As I've said for years, Republicans lie. They have to. Their political platform, outside of lower taxes, is unpopular, so they can't tell the truth.
The mainstream media couldn't possibly bring itself to report this truth:
"I can't recall a campaign where I've seen more lying going on -- and it wasn't symmetric," said [Norman] Ornstein, a scholar at the conservative American Enterprise Institute who's been tracking Congress with Mann since 1978. Democrats were hardly innocent, he said, "but it seemed pretty clear to me that the Republican campaign was just far more over the top."

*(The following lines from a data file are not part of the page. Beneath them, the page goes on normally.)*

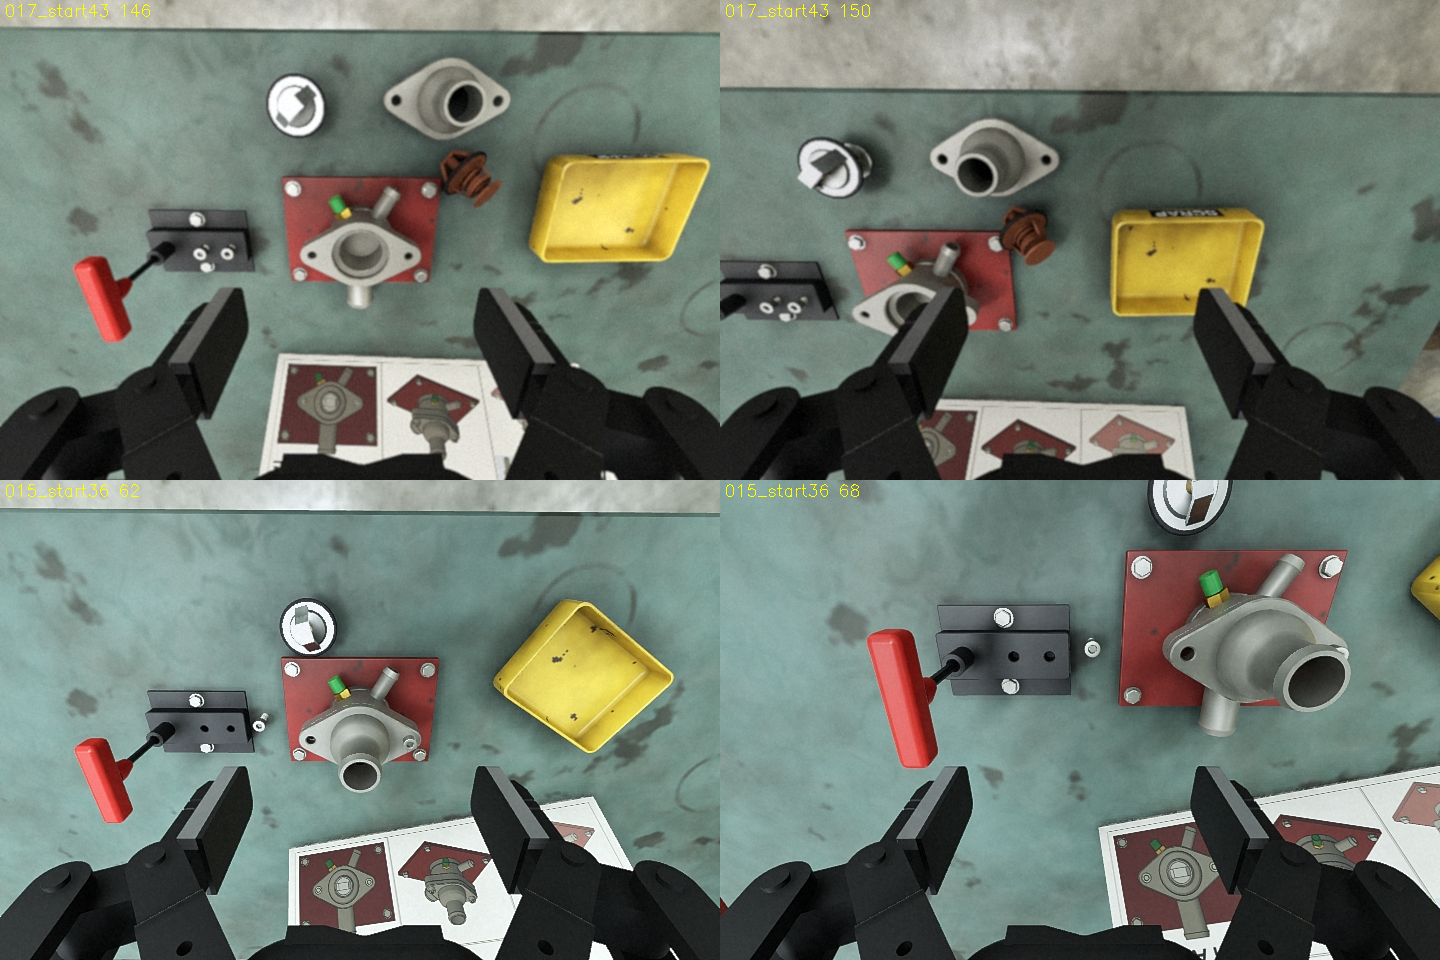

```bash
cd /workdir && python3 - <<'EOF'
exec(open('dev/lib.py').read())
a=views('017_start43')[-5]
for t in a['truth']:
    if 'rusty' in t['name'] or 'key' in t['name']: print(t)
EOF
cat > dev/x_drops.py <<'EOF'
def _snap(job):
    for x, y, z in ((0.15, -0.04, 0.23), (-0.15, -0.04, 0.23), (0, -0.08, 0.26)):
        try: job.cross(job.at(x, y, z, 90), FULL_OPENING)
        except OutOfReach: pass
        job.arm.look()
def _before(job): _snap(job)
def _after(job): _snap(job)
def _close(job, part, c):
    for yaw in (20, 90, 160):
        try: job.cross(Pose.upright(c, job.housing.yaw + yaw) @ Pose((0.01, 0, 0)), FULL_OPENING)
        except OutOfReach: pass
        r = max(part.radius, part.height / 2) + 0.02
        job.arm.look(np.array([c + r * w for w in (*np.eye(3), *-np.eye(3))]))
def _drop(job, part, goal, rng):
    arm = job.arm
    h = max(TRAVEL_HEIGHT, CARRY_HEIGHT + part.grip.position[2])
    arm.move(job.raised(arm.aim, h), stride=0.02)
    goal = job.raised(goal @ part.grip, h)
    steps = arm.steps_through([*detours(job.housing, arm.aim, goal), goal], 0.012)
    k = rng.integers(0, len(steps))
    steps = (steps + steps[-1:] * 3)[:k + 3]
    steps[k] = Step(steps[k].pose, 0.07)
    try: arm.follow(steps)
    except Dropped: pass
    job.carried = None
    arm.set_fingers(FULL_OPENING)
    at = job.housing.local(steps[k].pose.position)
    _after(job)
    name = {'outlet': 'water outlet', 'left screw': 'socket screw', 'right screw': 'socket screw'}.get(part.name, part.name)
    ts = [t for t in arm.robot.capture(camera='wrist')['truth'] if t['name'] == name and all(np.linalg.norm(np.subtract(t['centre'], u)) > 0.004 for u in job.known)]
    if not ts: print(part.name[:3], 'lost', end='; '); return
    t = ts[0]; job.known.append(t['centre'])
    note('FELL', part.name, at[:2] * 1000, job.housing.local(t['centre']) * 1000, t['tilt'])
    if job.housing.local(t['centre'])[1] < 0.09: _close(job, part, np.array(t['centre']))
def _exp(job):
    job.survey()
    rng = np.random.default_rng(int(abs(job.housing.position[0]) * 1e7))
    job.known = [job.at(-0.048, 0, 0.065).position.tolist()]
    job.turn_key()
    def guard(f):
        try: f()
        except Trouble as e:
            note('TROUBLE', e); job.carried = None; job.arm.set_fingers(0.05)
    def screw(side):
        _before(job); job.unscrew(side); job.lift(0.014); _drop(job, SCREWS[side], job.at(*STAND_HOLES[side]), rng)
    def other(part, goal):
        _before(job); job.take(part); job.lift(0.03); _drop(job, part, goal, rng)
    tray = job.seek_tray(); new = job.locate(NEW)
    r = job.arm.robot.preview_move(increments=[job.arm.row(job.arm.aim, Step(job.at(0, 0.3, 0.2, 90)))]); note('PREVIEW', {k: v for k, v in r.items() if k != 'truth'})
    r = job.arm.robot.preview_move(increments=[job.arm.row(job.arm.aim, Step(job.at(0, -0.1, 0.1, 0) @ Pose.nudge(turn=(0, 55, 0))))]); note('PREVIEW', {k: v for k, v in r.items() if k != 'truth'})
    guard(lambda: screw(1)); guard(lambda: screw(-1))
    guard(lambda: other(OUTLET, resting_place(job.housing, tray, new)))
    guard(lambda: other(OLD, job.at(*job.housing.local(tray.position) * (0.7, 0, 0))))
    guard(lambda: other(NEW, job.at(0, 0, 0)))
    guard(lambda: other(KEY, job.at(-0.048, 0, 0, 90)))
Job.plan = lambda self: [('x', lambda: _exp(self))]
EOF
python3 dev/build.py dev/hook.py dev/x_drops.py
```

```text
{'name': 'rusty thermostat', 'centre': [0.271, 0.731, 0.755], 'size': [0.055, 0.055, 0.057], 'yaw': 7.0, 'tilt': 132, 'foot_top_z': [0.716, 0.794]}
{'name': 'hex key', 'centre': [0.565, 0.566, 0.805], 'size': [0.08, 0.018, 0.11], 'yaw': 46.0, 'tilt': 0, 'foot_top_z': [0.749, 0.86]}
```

Lies from Republicans generally and standardbearer Mitt Romney in particular weren't limited to the occasional TV ads, either; the party's most central campaign principles -- that federal spending doesn't create jobs, that reducing taxes on the rich could create jobs and lower the deficit -- willfully disregarded the truth.
"It's the great unreported big story of American politics," Ornstein said.
"If voters are going to be able to hold accountable political figures, they've got to know what's going on," Ornstein said. "And if the story that you're telling repeatedly is that they're all to blame -- they're all equally to blame -- then you're really doing a disservice to voters, and not doing what journalism is supposed to do."If the media should succumb to objectivity, the wingnuts would clamor to punish it for liberal bias in favor of reality.